Peckover survived the 3618 nmi, seven-week voyage in Bountys launch to the Dutch East Indies port of Coupang on Timor and later during the mutineers' court martial in Britain, testified in favour of Midshipman Peter Heywood.

In July 1792, Commodore Pasley, (Peter Heywood's uncle) planned to contact Peckover, who at the time was living in Woolwich.  According to a footnote to the "Report of the Court Martial of Ten of the Mutineers", in May 1794, he was living at No. 13 Gun Alley, in Wapping, London.

== Later navy career ==
Peckover served on various ships during Britain's involvement in the American Revolution and Napoleonic Wars.

Royal Navy records state Peckover served as a gunner on the following vessels:

- 30 Oct 1780 - HMS Dictator
- 15 Jul 1782 - HMS Resistance
- 11 Jun 1784 - HMS Recovery
- 16 Dec 1784 - HMS Warspite
- 27 Jan 1785 - HMS Amphitrite
- 24 Aug 1787 - HMAV Bounty
- 1 Dec 1790 - HMS Antelope
- 6 Jun 1791 - HMS Sultan
- 23 Jan 1792 - HMS Antelope
- 6 Feb 1792 - HMS Ocean
- 23 May 1798 - HMS Bedford
- 30 Aug 1798 - HMS Irresistible
- 14 May 1801 - HMS Gelykheid
Peckover applied for a position as gunner on HMS Providence (the second breadfruit expedition to Tahiti) but was refused by Bligh. In a letter to Sir Joseph Banks, 17 July 1791 (two weeks before departure), Bligh wrote:

‘‘Should Peckover my late Gunner ever trouble you to render him further services I shall esteem it a favour if you will tell him I informed you he was a vicious and worthless fellow – He applied to me to render him service & wanted to be appointed Gunner of the Providence but as I had determined never to suffer an officer who was with me in the Bounty to sail with again, it was for the cause I did not apply for him.’’

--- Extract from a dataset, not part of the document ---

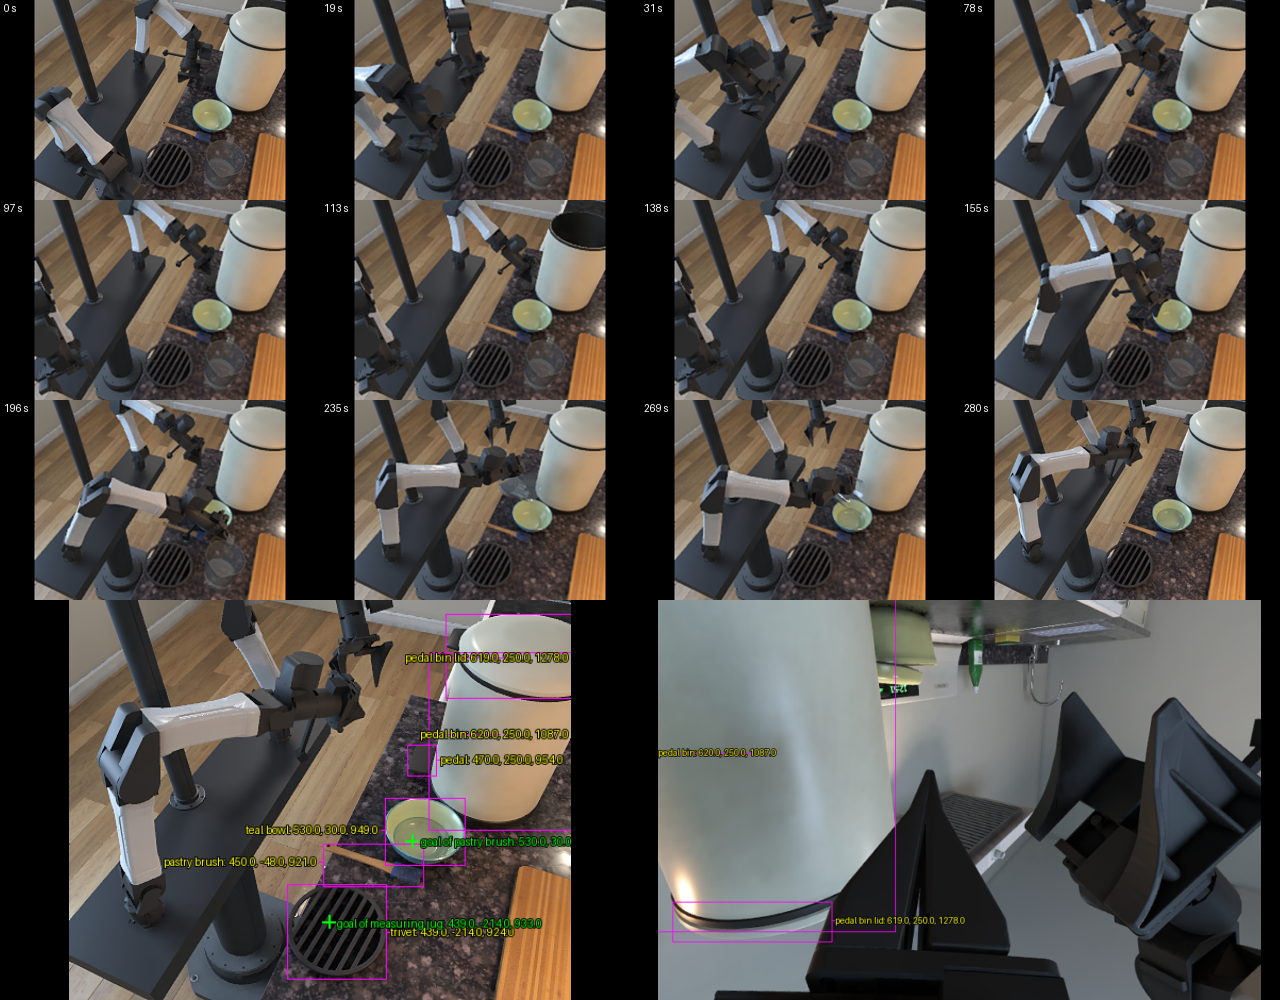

The last known record of Peckover mentions him serving on HMS Gelykheid; he was superannuated on 10 June 1801; and is not mentioned any further in navy records. Gunner William Peckover, Gentleman of HMS Irresistible was created a Governor of the Chatham Chest.

National Archive records show that Peckover made provision in his pension for a widows pension: He was married to Sarah. Colchester Records Office show that Sarah Peckover was buried at Holy Trinity Church Colchester on 11 March 1819 aged 62 as was William Peckover a few months later on 16 May 1819 aged 70.